By the 15th century an action on the case for private nuisance was recognised. Thus the action for private nuisance was developed to protect the right of an occupier of land to enjoy it without substantial and unreasonable interference. This has remained the cardinal feature of the tort, as recently affirmed by the House in Hunter v Canary Wharf Ltd [1997] AC 655. The interference complained of may take any one of many different forms. What gives the tort its unifying feature (see Fleming, The Law of Torts, 9th ed, (1998), p 457) is the general type of harm caused, interference with the beneficial occupation and enjoyment of land, not the particular conduct causing it.

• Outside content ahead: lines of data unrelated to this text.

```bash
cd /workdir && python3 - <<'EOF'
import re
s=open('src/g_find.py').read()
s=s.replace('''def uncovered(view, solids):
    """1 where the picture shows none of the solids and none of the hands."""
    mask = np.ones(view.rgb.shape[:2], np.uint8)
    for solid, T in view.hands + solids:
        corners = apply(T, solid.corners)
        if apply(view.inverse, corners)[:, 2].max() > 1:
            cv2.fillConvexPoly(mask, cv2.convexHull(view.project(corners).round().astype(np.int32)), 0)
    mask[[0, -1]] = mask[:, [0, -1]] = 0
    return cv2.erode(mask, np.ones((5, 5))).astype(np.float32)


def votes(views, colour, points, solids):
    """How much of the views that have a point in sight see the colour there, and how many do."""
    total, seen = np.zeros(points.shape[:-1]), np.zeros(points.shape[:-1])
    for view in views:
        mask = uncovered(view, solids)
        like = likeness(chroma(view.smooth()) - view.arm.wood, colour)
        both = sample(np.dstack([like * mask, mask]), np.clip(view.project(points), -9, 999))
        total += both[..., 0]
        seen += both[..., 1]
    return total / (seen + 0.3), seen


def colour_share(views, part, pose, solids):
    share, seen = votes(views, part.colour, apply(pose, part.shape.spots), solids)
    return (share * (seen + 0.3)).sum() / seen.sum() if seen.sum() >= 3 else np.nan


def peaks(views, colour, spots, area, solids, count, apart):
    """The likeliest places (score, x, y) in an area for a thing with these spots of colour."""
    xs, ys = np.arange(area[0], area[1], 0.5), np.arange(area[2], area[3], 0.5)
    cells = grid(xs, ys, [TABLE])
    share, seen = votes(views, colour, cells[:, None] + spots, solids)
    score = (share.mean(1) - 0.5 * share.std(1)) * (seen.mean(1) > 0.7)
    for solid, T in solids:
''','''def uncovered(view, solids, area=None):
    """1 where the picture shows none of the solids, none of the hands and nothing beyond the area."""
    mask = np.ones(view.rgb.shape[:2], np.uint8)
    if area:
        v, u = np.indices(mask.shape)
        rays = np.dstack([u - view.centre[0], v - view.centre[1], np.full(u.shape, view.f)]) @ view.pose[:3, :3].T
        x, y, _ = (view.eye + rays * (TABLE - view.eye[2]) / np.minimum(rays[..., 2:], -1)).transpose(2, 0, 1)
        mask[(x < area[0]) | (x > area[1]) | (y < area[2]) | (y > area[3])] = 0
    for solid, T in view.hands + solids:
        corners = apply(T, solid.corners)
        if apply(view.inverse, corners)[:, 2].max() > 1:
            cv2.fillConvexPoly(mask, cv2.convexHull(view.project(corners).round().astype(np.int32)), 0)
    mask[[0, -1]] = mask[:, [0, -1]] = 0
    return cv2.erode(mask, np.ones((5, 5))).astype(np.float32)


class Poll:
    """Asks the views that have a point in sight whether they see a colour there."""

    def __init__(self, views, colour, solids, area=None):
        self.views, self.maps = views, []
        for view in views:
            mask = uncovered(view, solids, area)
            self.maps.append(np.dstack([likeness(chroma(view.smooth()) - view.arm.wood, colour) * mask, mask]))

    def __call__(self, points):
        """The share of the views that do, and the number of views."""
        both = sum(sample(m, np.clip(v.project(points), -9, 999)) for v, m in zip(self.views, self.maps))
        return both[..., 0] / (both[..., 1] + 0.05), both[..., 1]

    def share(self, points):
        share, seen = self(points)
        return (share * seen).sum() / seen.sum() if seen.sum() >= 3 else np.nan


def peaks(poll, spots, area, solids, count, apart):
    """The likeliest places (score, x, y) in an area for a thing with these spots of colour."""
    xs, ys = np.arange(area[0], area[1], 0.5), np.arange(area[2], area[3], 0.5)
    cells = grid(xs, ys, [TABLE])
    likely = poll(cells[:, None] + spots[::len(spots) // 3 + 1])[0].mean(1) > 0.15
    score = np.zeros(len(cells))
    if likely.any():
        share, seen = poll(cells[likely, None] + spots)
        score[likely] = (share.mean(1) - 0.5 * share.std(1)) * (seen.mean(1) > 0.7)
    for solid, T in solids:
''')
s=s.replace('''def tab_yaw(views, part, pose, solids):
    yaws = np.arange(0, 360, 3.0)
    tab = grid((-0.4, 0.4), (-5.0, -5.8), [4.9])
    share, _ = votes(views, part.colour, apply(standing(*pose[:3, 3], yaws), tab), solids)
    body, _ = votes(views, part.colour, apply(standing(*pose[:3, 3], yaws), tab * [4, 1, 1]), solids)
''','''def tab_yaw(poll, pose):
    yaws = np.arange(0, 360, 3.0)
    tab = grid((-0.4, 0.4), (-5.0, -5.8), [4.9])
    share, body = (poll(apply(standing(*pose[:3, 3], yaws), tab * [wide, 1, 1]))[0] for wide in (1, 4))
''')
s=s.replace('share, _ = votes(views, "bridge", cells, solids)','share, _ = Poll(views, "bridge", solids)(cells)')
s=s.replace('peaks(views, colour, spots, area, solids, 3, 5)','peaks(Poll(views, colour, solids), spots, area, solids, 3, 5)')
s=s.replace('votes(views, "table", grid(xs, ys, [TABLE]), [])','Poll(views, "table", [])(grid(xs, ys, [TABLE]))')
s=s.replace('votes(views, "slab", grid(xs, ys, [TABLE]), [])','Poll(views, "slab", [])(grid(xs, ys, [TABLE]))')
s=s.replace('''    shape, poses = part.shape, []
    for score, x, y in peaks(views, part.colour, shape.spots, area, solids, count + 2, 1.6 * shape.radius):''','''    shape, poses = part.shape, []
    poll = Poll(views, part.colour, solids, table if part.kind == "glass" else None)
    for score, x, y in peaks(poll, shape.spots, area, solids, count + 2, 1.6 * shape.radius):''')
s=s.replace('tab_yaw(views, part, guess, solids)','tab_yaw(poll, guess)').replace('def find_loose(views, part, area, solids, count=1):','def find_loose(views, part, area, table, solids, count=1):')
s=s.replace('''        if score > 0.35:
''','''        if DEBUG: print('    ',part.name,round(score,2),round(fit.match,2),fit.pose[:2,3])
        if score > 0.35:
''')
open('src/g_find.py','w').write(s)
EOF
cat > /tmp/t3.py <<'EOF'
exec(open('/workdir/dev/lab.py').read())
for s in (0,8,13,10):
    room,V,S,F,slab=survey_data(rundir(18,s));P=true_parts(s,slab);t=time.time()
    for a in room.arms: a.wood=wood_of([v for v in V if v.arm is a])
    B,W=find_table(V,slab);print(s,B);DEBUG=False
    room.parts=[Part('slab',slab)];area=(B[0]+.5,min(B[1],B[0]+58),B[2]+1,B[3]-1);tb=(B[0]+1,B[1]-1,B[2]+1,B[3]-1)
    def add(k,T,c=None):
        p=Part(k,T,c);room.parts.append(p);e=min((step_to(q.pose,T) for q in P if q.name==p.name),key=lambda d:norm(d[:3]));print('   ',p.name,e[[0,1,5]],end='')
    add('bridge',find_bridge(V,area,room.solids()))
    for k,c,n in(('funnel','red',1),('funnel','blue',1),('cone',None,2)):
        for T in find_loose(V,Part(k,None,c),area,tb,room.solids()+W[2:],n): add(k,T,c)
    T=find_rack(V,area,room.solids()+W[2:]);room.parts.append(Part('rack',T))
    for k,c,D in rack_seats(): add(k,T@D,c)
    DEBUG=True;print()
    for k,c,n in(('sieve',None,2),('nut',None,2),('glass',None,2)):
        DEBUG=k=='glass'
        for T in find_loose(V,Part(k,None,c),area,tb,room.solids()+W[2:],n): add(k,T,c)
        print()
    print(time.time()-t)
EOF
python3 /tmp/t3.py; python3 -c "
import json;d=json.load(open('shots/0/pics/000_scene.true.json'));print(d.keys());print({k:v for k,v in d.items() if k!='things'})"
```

6. It became clear over time that there were some acts and omissions which were socially objectionable but could not found an action in private nuisance because the injury was suffered by the local community as a whole rather than by individual victims and because members of the public suffered injury to their rights as such rather than as private owners or occupiers of land. Interference with the use of a public highway or a public navigable river provides the best and most typical example. Conduct of this kind came to be treated as criminal and punishable as such. In an unpoliced and unregulated society, in which local government was rudimentary or non-existent, common nuisance, as the offence was known, came to be (in the words of J R Spencer, "Public Nuisance - A Critical Examination", [1989] CLJ 55, 59) "a rag-bag of odds and ends which we should nowadays call 'public welfare offences'". But central to the content of the crime was the suffering of common injury by members of the public by interference with rights enjoyed by them as such. I shall, to avoid wearisome repetition, refer to this feature in this opinion as "the requirement of common injury".
7. Unusually, perhaps, conduct which could found a criminal prosecution for causing a common nuisance could also found a civil action in tort. Since, in the ordinary way, no individual member of the public had any better ground for action than any other member of the public, the Attorney General assumed the role of plaintiff, acting on the relation of the community which had suffered. This was attractive, since he could seek an injunction and the abatement of the nuisance was usually the object most desired: see Spencer, op. cit., pp 66-73. It was, however, held by Fitzherbert J, as early as 1536 (YB 27 Hy VIII. Mich. pl.10) that a member of the public could sue for a common or public nuisance if he could show that he had suffered particular damage over and above the ordinary damage suffered by the public at large. To the present day, causing a public nuisance has been treated as both a crime and a tort, the ingredients of each being the same."
"A person is guilty of a public nuisance (also known as common nuisance), who (a) does an act not warranted by law, or (b) omits to discharge a legal duty, if the effect of the act or omission is to endanger the life, health, property, morals, or comfort of the public, or to obstruct the public in the exercise or enjoyment of rights common to all Her Majesty's subjects."